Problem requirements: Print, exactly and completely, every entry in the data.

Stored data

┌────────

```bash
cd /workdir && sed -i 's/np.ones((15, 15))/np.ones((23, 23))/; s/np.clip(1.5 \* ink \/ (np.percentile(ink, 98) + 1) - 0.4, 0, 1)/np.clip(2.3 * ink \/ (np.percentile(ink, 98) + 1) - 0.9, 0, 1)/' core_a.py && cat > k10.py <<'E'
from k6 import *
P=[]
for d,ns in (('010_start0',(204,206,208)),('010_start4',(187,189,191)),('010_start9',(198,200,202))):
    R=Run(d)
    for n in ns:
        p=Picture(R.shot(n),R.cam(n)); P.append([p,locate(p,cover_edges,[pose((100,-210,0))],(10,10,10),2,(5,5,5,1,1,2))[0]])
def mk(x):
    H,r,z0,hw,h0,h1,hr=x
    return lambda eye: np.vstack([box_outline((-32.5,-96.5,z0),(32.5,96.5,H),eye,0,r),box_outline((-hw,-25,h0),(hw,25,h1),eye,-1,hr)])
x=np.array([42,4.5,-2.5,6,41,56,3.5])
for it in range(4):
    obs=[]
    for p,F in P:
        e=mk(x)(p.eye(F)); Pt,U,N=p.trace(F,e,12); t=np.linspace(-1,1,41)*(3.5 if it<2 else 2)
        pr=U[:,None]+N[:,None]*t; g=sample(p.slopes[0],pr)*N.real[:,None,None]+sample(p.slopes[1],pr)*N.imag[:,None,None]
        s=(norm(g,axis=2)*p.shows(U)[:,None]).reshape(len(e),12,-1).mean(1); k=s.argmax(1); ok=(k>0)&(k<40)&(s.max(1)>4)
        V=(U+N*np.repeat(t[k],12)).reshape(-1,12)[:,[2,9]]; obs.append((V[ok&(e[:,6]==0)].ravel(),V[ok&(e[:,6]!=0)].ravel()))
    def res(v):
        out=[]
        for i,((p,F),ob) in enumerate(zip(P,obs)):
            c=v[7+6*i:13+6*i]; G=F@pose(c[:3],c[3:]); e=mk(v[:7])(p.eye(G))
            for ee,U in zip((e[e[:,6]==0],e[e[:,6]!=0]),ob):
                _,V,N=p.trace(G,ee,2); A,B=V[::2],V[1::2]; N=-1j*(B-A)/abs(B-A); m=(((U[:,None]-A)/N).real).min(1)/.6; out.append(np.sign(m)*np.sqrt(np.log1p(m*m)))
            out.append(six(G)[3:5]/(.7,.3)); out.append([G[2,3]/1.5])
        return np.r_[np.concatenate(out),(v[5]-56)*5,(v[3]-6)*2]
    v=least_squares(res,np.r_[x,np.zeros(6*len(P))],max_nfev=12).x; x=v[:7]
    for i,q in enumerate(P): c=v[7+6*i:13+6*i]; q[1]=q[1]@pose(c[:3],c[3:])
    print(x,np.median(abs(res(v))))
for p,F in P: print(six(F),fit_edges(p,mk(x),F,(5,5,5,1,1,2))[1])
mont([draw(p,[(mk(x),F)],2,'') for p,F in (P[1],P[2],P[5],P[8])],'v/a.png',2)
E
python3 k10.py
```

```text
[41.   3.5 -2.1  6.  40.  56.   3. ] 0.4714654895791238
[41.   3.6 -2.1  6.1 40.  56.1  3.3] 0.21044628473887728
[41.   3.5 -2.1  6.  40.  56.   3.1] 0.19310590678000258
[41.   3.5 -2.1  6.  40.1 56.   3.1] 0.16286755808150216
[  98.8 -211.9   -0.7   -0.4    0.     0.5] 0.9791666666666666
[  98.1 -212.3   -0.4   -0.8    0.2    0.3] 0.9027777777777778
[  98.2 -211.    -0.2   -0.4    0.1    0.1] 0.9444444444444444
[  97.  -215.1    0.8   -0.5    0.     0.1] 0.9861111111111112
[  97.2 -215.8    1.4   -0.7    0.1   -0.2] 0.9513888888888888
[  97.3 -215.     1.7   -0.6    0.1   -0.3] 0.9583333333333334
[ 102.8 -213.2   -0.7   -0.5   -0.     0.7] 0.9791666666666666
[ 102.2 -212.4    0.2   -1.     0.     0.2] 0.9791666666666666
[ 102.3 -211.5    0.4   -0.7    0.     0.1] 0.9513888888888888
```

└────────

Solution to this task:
```bash
cd /workdir && sed -i 's/np.ones((15, 15))/np.ones((23, 23))/; s/np.clip(1.5 \* ink \/ (np.percentile(ink, 98) + 1) - 0.4, 0, 1)/np.clip(2.3 * ink \/ (np.percentile(ink, 98) + 1) - 0.9, 0, 1)/' core_a.py && cat > k10.py <<'E'
from k6 import *
P=[]
for d,ns in (('010_start0',(204,206,208)),('010_start4',(187,189,191)),('010_start9',(198,200,202))):
    R=Run(d)
    for n in ns:
        p=Picture(R.shot(n),R.cam(n)); P.append([p,locate(p,cover_edges,[pose((100,-210,0))],(10,10,10),2,(5,5,5,1,1,2))[0]])
def mk(x):
    H,r,z0,hw,h0,h1,hr=x
    return lambda eye: np.vstack([box_outline((-32.5,-96.5,z0),(32.5,96.5,H),eye,0,r),box_outline((-hw,-25,h0),(hw,25,h1),eye,-1,hr)])
x=np.array([42,4.5,-2.5,6,41,56,3.5])
for it in range(4):
    obs=[]
    for p,F in P:
        e=mk(x)(p.eye(F)); Pt,U,N=p.trace(F,e,12); t=np.linspace(-1,1,41)*(3.5 if it<2 else 2)
        pr=U[:,None]+N[:,None]*t; g=sample(p.slopes[0],pr)*N.real[:,None,None]+sample(p.slopes[1],pr)*N.imag[:,None,None]
        s=(norm(g,axis=2)*p.shows(U)[:,None]).reshape(len(e),12,-1).mean(1); k=s.argmax(1); ok=(k>0)&(k<40)&(s.max(1)>4)
        V=(U+N*np.repeat(t[k],12)).reshape(-1,12)[:,[2,9]]; obs.append((V[ok&(e[:,6]==0)].ravel(),V[ok&(e[:,6]!=0)].ravel()))
    def res(v):
        out=[]
        for i,((p,F),ob) in enumerate(zip(P,obs)):
            c=v[7+6*i:13+6*i]; G=F@pose(c[:3],c[3:]); e=mk(v[:7])(p.eye(G))
            for ee,U in zip((e[e[:,6]==0],e[e[:,6]!=0]),ob):
                _,V,N=p.trace(G,ee,2); A,B=V[::2],V[1::2]; N=-1j*(B-A)/abs(B-A); m=(((U[:,None]-A)/N).real).min(1)/.6; out.append(np.sign(m)*np.sqrt(np.log1p(m*m)))
            out.append(six(G)[3:5]/(.7,.3)); out.append([G[2,3]/1.5])
        return np.r_[np.concatenate(out),(v[5]-56)*5,(v[3]-6)*2]
    v=least_squares(res,np.r_[x,np.zeros(6*len(P))],max_nfev=12).x; x=v[:7]
    for i,q in enumerate(P): c=v[7+6*i:13+6*i]; q[1]=q[1]@pose(c[:3],c[3:])
    print(x,np.median(abs(res(v))))
for p,F in P: print(six(F),fit_edges(p,mk(x),F,(5,5,5,1,1,2))[1])
mont([draw(p,[(mk(x),F)],2,'') for p,F in (P[1],P[2],P[5],P[8])],'v/a.png',2)
E
python3 k10.py
```

```text
[41.   3.5 -2.1  6.  40.  56.   3. ] 0.4714654895791238
[41.   3.6 -2.1  6.1 40.  56.1  3.3] 0.21044628473887728
[41.   3.5 -2.1  6.  40.  56.   3.1] 0.19310590678000258
[41.   3.5 -2.1  6.  40.1 56.   3.1] 0.16286755808150216
[  98.8 -211.9   -0.7   -0.4    0.     0.5] 0.9791666666666666
[  98.1 -212.3   -0.4   -0.8    0.2    0.3] 0.9027777777777778
[  98.2 -211.    -0.2   -0.4    0.1    0.1] 0.9444444444444444
[  97.  -215.1    0.8   -0.5    0.     0.1] 0.9861111111111112
[  97.2 -215.8    1.4   -0.7    0.1   -0.2] 0.9513888888888888
[  97.3 -215.     1.7   -0.6    0.1   -0.3] 0.9583333333333334
[ 102.8 -213.2   -0.7   -0.5   -0.     0.7] 0.9791666666666666
[ 102.2 -212.4    0.2   -1.     0.     0.2] 0.9791666666666666
[ 102.3 -211.5    0.4   -0.7    0.     0.1] 0.9513888888888888
```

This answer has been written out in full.